À Lifou, le puifélö (Murraya crenulata) comme le hnyim (Alyxia stellata) servent à parfumer les cases ou à se parer d’odeurs agréables. On raconte qu’à l’époque où les jeunes filles sortaient très peu de chez elles, leurs soupirants s’en confectionnaient des couronnes et se postaient non loin de la case, dans le sens du vent, afin que le parfum incite les belles recluses à les rejoindre.

Le santal, l’arbre précieux de Maré

Le santal (Santalum austrocaledonicum) pousse à l’état sauvage dans les îles de Lifou et Maré. Dès le XIXe siècle, des santaliers ont établi leurs bases dans les Iles Loyauté. Ils troquaient alors le précieux bois contre des flacons, des pipes, des perles, du fer, du tissu, mais aussi des armes et de l’alcool. Certains choisirent de s’y installer durablement pour y jouer le rôle d’intermédiaires avec les marchands, mais aussi pour y fonder une famille. Surexploité, cet arbre avait pratiquement disparu des circuits de commercialisation.
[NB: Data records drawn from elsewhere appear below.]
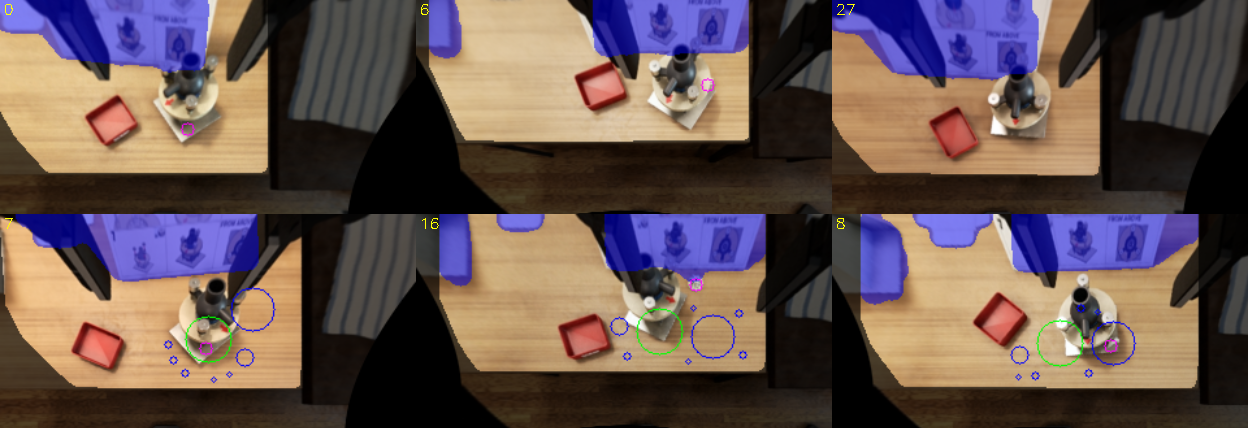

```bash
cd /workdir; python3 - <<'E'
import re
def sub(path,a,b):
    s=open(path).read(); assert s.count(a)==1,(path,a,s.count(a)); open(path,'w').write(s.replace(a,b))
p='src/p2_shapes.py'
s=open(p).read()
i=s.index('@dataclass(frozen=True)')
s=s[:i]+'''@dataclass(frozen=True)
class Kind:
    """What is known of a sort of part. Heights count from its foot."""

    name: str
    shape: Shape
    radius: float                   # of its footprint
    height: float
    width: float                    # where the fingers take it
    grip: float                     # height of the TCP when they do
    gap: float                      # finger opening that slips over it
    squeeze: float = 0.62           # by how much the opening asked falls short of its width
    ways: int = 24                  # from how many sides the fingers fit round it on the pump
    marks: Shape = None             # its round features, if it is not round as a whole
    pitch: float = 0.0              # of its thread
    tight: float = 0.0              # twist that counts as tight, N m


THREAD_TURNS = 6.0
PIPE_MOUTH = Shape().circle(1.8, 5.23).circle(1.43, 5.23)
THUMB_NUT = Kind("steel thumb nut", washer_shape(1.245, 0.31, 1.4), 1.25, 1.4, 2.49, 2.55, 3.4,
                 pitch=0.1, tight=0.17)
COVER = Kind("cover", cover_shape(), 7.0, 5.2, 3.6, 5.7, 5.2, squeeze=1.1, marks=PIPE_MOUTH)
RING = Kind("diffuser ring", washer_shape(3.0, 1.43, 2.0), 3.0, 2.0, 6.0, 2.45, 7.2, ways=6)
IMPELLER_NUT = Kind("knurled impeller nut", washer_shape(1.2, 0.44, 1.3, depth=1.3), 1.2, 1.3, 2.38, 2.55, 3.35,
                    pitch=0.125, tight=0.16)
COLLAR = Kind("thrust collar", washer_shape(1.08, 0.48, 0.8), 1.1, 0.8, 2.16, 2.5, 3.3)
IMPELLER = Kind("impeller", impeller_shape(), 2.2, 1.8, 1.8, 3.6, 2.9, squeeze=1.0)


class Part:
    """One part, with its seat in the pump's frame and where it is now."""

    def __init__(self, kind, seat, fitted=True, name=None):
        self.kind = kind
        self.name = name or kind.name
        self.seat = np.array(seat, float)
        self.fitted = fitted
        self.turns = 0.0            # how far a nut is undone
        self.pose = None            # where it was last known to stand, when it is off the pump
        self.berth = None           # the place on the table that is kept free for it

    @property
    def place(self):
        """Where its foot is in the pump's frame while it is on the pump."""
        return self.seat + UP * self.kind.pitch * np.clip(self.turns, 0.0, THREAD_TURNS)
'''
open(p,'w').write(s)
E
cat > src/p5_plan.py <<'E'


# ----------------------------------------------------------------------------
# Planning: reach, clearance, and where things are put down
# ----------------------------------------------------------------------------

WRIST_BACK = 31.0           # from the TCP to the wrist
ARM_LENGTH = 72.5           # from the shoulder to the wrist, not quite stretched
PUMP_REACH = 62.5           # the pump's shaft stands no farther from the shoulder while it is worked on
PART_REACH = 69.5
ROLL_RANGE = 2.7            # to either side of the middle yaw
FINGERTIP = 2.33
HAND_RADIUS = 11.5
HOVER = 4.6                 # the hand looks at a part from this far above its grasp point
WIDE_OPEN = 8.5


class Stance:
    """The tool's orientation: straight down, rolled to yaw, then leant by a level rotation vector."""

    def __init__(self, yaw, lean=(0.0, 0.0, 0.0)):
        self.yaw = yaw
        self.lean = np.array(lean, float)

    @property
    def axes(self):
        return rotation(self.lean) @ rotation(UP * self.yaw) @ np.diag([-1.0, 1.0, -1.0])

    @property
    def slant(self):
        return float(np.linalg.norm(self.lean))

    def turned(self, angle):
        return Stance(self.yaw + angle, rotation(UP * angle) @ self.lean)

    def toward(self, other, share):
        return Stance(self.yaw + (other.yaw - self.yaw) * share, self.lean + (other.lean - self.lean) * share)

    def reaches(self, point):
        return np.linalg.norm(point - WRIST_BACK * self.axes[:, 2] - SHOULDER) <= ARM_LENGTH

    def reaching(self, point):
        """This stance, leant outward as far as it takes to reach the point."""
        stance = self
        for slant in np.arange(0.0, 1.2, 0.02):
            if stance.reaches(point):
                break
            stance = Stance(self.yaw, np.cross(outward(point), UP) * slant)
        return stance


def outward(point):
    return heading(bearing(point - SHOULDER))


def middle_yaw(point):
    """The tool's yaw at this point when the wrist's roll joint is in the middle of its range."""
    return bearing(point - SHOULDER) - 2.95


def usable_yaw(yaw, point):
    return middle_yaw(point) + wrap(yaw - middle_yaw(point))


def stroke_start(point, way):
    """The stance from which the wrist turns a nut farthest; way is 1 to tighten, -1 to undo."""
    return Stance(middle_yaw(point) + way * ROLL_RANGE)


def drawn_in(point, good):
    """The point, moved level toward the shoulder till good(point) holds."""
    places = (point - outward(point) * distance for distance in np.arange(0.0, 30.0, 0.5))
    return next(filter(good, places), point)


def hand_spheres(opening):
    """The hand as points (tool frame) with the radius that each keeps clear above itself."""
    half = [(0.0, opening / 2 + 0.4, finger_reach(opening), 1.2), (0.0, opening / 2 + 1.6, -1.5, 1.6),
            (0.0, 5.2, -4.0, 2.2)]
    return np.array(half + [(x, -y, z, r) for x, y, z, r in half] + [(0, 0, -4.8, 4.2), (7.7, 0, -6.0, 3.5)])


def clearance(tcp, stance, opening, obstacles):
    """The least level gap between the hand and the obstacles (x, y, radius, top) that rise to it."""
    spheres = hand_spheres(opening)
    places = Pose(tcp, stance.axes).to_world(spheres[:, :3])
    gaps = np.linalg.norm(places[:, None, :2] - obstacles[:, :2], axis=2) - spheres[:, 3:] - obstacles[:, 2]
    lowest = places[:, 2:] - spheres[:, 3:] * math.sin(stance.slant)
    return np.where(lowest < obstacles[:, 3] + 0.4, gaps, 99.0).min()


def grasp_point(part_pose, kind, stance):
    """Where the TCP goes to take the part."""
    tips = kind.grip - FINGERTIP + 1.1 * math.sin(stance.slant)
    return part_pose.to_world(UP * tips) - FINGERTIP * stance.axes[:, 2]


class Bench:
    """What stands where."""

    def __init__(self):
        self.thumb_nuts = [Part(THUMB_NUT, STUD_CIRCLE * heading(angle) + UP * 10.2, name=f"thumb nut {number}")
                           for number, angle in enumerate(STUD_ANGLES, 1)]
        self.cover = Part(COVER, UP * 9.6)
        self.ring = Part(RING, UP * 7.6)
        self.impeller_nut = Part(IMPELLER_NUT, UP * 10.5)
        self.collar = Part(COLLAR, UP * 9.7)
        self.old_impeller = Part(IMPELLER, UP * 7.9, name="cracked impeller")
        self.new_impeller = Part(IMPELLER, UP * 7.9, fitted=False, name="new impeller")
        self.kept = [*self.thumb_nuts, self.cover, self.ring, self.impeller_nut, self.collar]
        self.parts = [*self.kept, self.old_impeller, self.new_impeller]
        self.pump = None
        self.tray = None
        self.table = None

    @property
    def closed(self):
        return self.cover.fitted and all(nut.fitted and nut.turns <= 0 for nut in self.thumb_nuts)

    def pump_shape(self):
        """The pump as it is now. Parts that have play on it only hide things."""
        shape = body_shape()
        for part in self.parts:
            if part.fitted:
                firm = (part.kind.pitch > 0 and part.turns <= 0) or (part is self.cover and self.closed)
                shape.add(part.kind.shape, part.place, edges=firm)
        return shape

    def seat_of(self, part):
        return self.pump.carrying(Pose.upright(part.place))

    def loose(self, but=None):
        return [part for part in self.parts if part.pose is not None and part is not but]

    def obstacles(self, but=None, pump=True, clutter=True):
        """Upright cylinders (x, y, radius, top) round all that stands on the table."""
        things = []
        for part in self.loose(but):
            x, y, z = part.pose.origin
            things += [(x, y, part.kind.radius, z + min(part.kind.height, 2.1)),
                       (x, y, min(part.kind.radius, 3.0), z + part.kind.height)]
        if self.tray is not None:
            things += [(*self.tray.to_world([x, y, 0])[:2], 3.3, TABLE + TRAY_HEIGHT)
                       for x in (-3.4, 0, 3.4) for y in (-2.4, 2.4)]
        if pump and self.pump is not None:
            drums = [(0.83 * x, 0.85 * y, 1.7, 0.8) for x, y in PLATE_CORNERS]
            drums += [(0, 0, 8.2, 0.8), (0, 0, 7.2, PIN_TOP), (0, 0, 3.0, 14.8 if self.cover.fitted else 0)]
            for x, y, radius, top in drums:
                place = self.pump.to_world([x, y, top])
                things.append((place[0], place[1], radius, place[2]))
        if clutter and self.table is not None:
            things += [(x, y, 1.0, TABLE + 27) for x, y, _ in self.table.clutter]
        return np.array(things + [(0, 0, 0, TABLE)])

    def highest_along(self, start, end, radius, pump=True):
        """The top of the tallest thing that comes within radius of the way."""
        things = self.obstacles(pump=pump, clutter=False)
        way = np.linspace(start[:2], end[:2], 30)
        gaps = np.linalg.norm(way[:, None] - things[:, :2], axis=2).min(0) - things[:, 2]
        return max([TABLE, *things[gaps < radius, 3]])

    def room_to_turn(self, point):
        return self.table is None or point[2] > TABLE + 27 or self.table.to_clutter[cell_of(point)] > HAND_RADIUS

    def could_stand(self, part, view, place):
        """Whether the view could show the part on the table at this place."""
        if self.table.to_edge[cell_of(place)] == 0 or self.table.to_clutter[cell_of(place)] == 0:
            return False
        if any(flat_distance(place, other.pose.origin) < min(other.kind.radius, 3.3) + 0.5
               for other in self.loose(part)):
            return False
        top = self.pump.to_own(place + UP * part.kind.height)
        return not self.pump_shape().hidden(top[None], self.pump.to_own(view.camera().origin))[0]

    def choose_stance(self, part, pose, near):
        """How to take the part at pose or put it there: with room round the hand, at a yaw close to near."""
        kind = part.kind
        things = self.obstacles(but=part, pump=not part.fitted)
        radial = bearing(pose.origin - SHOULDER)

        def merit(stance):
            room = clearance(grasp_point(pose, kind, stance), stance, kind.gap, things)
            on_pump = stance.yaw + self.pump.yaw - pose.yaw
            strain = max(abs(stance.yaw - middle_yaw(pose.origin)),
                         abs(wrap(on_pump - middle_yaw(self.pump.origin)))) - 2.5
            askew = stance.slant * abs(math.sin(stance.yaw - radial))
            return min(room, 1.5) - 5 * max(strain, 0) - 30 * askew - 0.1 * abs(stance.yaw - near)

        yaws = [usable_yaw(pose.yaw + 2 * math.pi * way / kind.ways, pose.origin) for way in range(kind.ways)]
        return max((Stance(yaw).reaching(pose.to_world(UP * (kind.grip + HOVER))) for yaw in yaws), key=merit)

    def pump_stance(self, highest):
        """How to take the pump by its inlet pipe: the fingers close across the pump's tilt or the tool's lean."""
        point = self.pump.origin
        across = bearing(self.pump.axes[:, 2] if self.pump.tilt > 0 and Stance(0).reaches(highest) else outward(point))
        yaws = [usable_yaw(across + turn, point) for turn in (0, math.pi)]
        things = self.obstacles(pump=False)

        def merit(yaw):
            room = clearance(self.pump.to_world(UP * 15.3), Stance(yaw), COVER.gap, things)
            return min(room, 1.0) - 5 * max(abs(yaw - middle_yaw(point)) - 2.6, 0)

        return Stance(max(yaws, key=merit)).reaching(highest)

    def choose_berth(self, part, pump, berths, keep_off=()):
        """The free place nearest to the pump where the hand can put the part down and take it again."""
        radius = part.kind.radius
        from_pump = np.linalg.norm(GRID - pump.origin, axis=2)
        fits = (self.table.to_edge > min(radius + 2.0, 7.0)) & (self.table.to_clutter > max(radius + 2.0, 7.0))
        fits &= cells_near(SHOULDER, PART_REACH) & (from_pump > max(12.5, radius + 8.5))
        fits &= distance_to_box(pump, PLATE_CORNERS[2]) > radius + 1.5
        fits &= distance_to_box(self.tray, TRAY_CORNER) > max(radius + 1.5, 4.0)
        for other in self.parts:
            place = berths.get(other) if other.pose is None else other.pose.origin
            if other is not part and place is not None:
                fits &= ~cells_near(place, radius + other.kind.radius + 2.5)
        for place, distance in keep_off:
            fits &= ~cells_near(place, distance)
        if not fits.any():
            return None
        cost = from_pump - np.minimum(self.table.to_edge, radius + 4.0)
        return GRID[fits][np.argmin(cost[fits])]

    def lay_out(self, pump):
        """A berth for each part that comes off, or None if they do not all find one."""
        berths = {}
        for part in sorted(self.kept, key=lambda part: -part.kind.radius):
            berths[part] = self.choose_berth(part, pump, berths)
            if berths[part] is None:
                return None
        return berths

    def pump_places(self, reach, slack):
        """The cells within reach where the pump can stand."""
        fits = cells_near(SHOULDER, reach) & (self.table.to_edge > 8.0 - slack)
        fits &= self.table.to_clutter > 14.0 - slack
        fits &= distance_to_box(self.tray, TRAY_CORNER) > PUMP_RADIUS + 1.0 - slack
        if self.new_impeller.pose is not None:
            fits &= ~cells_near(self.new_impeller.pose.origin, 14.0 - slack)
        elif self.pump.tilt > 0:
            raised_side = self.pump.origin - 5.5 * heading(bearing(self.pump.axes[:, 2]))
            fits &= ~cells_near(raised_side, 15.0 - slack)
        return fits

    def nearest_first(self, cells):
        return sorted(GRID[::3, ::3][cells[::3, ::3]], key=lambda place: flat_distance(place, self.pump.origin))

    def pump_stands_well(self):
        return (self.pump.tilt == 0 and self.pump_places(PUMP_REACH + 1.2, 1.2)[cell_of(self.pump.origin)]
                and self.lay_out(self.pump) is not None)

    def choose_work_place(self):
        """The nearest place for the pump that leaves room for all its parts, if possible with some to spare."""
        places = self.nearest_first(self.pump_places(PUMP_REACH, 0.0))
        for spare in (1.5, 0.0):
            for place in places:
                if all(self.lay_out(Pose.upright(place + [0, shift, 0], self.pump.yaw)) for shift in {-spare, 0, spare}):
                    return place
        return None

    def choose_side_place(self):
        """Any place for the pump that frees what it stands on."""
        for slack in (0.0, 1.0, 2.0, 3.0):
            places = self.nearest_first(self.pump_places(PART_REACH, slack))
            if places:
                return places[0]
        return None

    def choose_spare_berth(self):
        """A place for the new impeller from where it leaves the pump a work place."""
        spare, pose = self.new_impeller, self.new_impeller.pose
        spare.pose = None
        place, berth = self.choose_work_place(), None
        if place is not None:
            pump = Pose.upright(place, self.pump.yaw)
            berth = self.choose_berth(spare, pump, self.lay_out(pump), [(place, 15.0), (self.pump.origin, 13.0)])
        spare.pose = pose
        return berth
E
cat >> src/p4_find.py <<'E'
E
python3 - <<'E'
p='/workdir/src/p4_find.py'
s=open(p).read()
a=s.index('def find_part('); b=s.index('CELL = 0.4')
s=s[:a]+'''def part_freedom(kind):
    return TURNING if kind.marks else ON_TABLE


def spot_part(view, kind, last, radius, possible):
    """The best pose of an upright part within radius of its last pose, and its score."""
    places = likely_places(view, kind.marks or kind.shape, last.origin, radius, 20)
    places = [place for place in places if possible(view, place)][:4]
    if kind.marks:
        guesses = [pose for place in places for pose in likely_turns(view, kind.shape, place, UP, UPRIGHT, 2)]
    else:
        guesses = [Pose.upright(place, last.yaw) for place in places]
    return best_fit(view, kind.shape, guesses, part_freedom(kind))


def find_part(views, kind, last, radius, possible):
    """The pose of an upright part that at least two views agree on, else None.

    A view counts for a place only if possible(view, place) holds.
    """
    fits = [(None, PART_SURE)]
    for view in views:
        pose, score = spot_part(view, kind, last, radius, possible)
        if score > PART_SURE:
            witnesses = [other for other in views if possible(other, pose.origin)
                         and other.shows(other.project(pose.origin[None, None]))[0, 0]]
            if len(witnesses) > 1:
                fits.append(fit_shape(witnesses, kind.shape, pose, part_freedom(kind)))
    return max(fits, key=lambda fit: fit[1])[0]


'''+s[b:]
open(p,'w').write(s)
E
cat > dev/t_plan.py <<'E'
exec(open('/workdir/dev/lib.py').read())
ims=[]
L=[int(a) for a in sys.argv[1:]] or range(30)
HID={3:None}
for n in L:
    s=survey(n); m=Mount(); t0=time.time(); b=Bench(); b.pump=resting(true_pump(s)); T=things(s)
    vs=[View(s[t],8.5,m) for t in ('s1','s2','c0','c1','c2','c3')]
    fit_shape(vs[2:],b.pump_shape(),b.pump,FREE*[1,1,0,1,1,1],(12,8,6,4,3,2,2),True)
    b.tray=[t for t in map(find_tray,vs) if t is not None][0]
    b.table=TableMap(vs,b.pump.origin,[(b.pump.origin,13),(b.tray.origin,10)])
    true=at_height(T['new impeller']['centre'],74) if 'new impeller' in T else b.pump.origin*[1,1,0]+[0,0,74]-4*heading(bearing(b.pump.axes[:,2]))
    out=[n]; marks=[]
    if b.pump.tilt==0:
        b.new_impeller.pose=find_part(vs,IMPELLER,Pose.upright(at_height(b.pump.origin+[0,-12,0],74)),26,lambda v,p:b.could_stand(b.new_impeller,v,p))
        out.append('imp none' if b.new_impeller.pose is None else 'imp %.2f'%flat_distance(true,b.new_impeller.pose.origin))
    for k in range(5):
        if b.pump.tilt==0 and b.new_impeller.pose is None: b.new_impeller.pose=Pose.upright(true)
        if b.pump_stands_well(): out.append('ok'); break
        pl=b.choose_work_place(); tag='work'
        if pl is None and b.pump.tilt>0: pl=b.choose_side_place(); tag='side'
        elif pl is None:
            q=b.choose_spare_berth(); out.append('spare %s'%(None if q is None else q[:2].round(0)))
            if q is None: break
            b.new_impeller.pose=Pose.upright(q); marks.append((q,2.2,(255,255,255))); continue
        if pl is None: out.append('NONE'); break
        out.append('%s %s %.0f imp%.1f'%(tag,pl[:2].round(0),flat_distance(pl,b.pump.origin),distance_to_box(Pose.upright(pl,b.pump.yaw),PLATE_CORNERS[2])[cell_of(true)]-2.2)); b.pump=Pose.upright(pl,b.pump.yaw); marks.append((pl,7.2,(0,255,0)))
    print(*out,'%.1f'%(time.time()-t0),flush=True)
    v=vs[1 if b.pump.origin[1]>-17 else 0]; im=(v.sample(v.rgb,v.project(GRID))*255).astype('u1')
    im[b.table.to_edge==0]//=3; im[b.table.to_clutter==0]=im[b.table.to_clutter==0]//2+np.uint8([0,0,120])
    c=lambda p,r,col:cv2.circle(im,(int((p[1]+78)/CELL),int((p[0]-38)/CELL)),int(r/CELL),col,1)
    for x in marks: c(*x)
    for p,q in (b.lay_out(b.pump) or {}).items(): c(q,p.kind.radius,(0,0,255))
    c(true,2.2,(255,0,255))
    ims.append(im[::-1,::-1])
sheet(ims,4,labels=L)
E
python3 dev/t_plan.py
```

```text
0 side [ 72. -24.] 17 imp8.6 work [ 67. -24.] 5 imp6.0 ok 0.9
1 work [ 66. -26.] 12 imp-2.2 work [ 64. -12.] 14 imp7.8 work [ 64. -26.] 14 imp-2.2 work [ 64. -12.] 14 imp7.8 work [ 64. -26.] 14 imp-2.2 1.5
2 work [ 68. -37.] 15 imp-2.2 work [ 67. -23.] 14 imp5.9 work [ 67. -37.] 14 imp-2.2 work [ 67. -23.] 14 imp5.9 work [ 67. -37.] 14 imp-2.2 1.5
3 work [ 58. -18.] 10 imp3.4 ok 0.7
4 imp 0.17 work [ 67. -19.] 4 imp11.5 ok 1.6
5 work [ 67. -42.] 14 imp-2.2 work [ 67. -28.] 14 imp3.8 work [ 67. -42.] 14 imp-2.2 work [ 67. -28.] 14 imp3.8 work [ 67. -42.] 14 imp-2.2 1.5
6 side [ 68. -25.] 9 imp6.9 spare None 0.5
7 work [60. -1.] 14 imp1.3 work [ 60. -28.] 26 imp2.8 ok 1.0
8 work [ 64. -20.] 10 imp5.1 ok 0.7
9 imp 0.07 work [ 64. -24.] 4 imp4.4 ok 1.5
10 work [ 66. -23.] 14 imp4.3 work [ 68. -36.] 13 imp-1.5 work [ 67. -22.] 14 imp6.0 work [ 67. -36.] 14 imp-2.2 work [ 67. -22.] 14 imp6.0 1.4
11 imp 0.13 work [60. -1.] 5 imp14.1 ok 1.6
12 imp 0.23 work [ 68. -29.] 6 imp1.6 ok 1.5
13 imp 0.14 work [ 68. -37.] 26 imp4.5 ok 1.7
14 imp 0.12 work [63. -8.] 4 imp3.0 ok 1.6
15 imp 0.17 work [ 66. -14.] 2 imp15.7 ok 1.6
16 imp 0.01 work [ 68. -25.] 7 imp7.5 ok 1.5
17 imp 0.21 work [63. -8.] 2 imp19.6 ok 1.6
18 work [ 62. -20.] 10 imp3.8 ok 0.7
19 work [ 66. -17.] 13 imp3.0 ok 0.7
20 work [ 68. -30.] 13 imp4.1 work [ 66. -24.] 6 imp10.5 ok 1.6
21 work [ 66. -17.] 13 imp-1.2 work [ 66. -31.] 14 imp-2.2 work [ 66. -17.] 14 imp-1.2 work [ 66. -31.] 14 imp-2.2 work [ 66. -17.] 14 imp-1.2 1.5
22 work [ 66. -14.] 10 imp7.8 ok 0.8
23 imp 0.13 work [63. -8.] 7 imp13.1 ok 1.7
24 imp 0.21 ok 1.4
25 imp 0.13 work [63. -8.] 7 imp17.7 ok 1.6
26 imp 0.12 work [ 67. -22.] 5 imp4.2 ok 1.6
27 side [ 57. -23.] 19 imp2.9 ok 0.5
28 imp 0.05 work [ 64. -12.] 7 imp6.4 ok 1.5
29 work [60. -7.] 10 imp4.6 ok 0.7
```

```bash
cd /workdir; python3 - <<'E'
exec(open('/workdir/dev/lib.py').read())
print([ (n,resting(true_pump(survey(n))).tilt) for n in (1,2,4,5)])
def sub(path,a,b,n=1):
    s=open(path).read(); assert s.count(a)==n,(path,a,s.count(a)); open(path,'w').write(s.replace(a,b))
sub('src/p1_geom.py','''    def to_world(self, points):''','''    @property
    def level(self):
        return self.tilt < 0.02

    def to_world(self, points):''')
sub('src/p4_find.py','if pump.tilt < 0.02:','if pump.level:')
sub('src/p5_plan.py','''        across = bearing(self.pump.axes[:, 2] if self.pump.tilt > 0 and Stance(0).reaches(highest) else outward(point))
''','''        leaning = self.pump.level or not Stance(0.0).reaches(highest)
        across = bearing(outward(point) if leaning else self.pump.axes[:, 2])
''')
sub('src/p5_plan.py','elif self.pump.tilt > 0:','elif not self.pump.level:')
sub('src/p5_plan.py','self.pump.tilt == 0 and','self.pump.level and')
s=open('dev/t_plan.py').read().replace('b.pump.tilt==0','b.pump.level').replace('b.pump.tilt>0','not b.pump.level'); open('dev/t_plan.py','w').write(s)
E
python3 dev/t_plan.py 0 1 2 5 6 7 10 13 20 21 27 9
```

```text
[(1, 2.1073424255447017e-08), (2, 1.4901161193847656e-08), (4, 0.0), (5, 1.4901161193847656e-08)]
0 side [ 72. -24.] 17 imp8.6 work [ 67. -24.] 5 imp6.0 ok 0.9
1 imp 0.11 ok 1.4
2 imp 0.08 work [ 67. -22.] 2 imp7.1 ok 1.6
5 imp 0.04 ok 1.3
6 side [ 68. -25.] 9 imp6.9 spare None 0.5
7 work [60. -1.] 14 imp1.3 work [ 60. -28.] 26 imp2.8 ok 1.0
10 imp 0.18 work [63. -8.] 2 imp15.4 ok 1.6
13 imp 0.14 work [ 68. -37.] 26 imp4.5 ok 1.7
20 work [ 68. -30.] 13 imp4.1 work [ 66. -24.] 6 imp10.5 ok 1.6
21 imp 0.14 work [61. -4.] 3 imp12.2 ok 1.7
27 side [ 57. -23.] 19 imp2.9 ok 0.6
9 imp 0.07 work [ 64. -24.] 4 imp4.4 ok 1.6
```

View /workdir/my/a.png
Il renait aujourd’hui grâce à la mise en place d’une filière autour de l’usine de transformation Serei Nod Nengone à Takone sur l’île de Maré. Grâce à un procédé, aussi innovant que top-secret, développé avec un parfumeur de Grasse, la distillerie produit une essence aux qualités exceptionnelles qui a séduit les plus grands noms de la parfumerie (Chanel, Guerlain et Dior) et de la cosmétique (Weleda).

Utilisé au départ pour les encens à brûler, le santal est devenu une denrée rare depuis la quasi-disparition, en Inde, du Santalum album, le meilleur du monde. Pour éviter un tel désastre, les Loyauté ont opté pour une exploitation respectant les règles du développement durable. La coupe des arbres est sévèrement règlementée et se fait selon des quotas sur des spécimens arrivés à maturité. Quelque 300 coupeurs – des propriétaires fonciers de Maré et Lifou – alimentent ainsi l’usine en « bois de cœur » et pour chaque santal arraché, neuf pieds sont replantés avec la participation de toute la population. L’exportation de bois de santal brut est par ailleurs totalement interdite à l’échelle de la Nouvelle-Calédonie.